Weatherwatch: rovers and moon-boots caused lunar warming

Apollo 17 commander, Eugene A. Cernan, walks towards the Lunar Roving Vehicle on 13 December 1972.
Apollo 17 commander, Eugene A. Cernan, walks towards the Lunar Roving Vehicle on 13 December 1972. Photograph: NASA

Why did the Moon’s surface warm slightly back in the 1970s? It’s been a mystery for decades, but now the discovery of long lost data from the Apollo missions has shown that astronauts were to blame.

Between 1971 and 1977 heat probes, placed by Apollo astronauts, recorded heat flow through a few metres of Moon crust, to try to establish how much heat moves from the Moon’s core to its surface. The data showed anomalous warming of the lunar surface over this period, but, because the last three years of data were mislaid, scientists remained baffled as to the cause of the warming.

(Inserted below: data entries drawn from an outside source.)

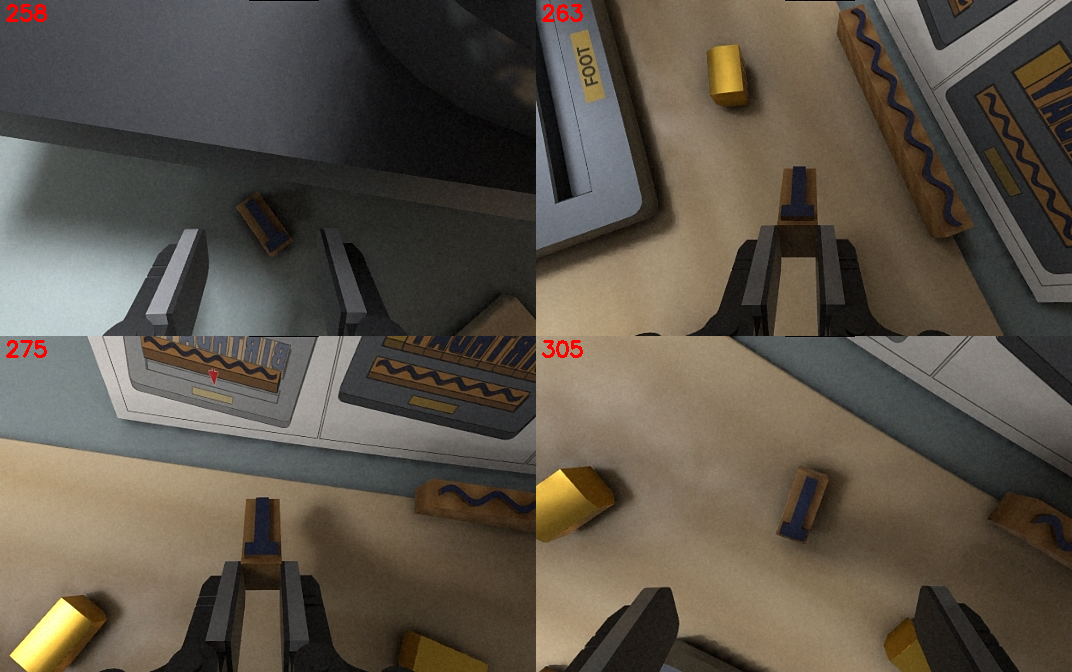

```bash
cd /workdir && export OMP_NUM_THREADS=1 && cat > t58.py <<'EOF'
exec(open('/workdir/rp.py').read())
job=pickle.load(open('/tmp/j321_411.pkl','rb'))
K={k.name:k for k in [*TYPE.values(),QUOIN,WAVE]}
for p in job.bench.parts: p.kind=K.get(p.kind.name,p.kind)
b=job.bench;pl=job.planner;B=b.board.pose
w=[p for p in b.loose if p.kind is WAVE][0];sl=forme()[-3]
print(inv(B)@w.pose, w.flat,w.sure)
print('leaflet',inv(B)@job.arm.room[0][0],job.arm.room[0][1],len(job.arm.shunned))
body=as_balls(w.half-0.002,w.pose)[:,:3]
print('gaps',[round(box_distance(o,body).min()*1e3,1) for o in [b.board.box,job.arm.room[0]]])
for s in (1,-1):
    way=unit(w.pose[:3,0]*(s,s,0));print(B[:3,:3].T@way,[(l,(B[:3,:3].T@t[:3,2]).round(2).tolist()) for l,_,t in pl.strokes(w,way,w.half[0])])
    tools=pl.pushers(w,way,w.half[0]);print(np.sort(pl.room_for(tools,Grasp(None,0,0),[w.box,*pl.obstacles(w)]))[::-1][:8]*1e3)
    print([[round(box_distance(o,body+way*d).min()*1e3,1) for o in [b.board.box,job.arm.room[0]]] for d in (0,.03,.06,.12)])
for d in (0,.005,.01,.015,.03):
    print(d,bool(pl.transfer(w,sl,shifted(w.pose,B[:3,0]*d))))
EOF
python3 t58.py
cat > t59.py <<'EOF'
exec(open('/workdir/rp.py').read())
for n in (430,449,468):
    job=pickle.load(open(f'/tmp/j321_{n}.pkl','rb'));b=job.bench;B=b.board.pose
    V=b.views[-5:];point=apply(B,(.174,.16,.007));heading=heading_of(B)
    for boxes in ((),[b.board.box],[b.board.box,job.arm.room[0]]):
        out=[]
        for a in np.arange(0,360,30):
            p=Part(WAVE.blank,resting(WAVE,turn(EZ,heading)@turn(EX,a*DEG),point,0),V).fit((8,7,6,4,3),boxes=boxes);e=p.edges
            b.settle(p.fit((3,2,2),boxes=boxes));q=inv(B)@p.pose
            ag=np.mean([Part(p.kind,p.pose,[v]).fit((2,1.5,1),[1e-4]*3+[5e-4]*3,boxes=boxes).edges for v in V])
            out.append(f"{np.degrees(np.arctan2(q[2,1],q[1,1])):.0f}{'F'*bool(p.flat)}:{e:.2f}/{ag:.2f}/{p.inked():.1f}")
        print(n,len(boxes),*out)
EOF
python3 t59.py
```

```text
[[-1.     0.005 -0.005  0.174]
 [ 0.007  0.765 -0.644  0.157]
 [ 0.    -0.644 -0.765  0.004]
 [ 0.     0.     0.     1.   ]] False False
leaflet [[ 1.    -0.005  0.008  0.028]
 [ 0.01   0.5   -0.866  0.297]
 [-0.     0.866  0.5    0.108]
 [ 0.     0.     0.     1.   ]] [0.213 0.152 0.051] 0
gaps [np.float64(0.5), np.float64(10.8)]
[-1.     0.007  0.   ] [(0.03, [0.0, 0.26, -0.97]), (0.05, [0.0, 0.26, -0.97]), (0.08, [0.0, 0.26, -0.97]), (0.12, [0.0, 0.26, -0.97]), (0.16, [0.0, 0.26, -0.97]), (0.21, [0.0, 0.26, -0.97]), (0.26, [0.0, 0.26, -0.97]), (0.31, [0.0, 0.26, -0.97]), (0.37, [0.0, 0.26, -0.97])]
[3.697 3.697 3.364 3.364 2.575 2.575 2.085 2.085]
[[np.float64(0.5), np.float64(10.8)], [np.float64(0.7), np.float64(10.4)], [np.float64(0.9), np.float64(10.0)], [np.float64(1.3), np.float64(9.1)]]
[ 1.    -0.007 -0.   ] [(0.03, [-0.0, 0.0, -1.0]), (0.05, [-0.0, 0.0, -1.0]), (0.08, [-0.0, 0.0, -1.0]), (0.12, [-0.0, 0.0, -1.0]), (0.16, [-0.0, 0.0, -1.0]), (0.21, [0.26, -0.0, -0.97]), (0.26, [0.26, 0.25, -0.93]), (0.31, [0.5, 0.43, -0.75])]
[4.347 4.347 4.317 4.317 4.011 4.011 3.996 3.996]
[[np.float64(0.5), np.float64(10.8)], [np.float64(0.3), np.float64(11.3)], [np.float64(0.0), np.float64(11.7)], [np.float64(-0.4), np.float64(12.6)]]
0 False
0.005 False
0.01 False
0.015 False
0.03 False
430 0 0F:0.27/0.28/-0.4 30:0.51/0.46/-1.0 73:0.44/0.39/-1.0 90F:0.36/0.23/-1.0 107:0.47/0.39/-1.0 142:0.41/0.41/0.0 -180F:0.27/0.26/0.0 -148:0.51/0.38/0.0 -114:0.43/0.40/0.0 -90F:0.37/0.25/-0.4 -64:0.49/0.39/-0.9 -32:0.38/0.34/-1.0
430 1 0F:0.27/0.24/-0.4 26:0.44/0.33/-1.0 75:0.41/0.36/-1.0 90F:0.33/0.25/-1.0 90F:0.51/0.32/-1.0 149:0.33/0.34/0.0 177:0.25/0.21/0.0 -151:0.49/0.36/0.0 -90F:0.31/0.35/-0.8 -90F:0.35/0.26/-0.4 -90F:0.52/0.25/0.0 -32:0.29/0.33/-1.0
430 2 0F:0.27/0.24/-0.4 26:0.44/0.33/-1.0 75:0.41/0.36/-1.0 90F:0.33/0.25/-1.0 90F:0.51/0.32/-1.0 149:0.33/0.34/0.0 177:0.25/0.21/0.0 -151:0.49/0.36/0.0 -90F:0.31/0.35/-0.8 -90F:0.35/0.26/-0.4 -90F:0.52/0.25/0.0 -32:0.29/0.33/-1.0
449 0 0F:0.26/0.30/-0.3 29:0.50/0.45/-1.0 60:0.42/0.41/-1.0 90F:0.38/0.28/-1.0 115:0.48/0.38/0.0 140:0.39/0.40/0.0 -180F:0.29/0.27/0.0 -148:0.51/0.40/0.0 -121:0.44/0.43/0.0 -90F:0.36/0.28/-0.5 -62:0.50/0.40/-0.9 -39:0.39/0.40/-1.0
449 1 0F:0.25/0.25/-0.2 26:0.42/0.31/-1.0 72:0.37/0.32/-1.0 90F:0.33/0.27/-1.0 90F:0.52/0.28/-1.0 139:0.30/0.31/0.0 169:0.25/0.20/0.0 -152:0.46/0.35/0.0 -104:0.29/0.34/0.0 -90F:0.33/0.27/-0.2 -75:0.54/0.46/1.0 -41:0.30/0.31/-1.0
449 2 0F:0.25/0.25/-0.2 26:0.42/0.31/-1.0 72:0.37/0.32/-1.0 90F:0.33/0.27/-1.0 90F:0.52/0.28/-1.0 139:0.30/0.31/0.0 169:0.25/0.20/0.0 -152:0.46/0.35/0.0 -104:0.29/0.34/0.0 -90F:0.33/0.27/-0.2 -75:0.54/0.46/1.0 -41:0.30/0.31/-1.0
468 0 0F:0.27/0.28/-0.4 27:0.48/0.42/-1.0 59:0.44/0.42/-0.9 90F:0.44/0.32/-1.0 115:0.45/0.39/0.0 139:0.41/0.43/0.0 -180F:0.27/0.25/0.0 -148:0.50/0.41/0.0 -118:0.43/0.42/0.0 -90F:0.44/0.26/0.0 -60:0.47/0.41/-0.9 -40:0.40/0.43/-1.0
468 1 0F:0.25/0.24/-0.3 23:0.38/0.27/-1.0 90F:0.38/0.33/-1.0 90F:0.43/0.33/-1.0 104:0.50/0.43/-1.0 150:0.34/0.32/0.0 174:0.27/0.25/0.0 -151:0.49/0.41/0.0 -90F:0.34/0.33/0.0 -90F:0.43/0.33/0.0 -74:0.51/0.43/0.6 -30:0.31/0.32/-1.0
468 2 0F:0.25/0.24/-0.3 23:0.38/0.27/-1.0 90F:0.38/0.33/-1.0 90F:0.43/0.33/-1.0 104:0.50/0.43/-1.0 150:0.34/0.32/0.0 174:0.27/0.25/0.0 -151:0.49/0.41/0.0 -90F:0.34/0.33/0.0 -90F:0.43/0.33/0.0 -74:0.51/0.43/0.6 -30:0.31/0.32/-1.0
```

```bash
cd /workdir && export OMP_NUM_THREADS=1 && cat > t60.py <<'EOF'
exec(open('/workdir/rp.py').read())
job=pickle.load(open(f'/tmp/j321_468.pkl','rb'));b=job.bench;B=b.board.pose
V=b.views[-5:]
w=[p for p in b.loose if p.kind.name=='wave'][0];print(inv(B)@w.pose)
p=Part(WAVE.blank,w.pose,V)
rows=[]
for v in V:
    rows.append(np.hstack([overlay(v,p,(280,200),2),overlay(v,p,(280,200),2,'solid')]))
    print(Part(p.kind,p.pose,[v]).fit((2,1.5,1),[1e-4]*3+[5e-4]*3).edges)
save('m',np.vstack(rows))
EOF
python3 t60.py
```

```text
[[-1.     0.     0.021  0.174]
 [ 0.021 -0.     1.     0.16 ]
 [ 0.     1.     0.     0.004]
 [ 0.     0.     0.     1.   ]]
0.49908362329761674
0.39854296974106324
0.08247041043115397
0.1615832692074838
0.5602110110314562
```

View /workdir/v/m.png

Potential explanations included changes in the Moon’s orbit, excess radiation from Earth and astronaut activity.

In 2010, Seiichi Nagihara, a planetary scientist at Texas Tech University, and colleagues found the lost data, languishing in the Washington National Records Center in Maryland. After extracting the numbers they’ve been able to show that disturbance of the surface, caused by astronauts driving around in their rover and clomping about in moon-boots, resulted in less sunlight being reflected, and raised the surface temperature in the disturbed regions by 1 to 2 degrees. Their findings are published in Journal of Geophysical Research: Planets.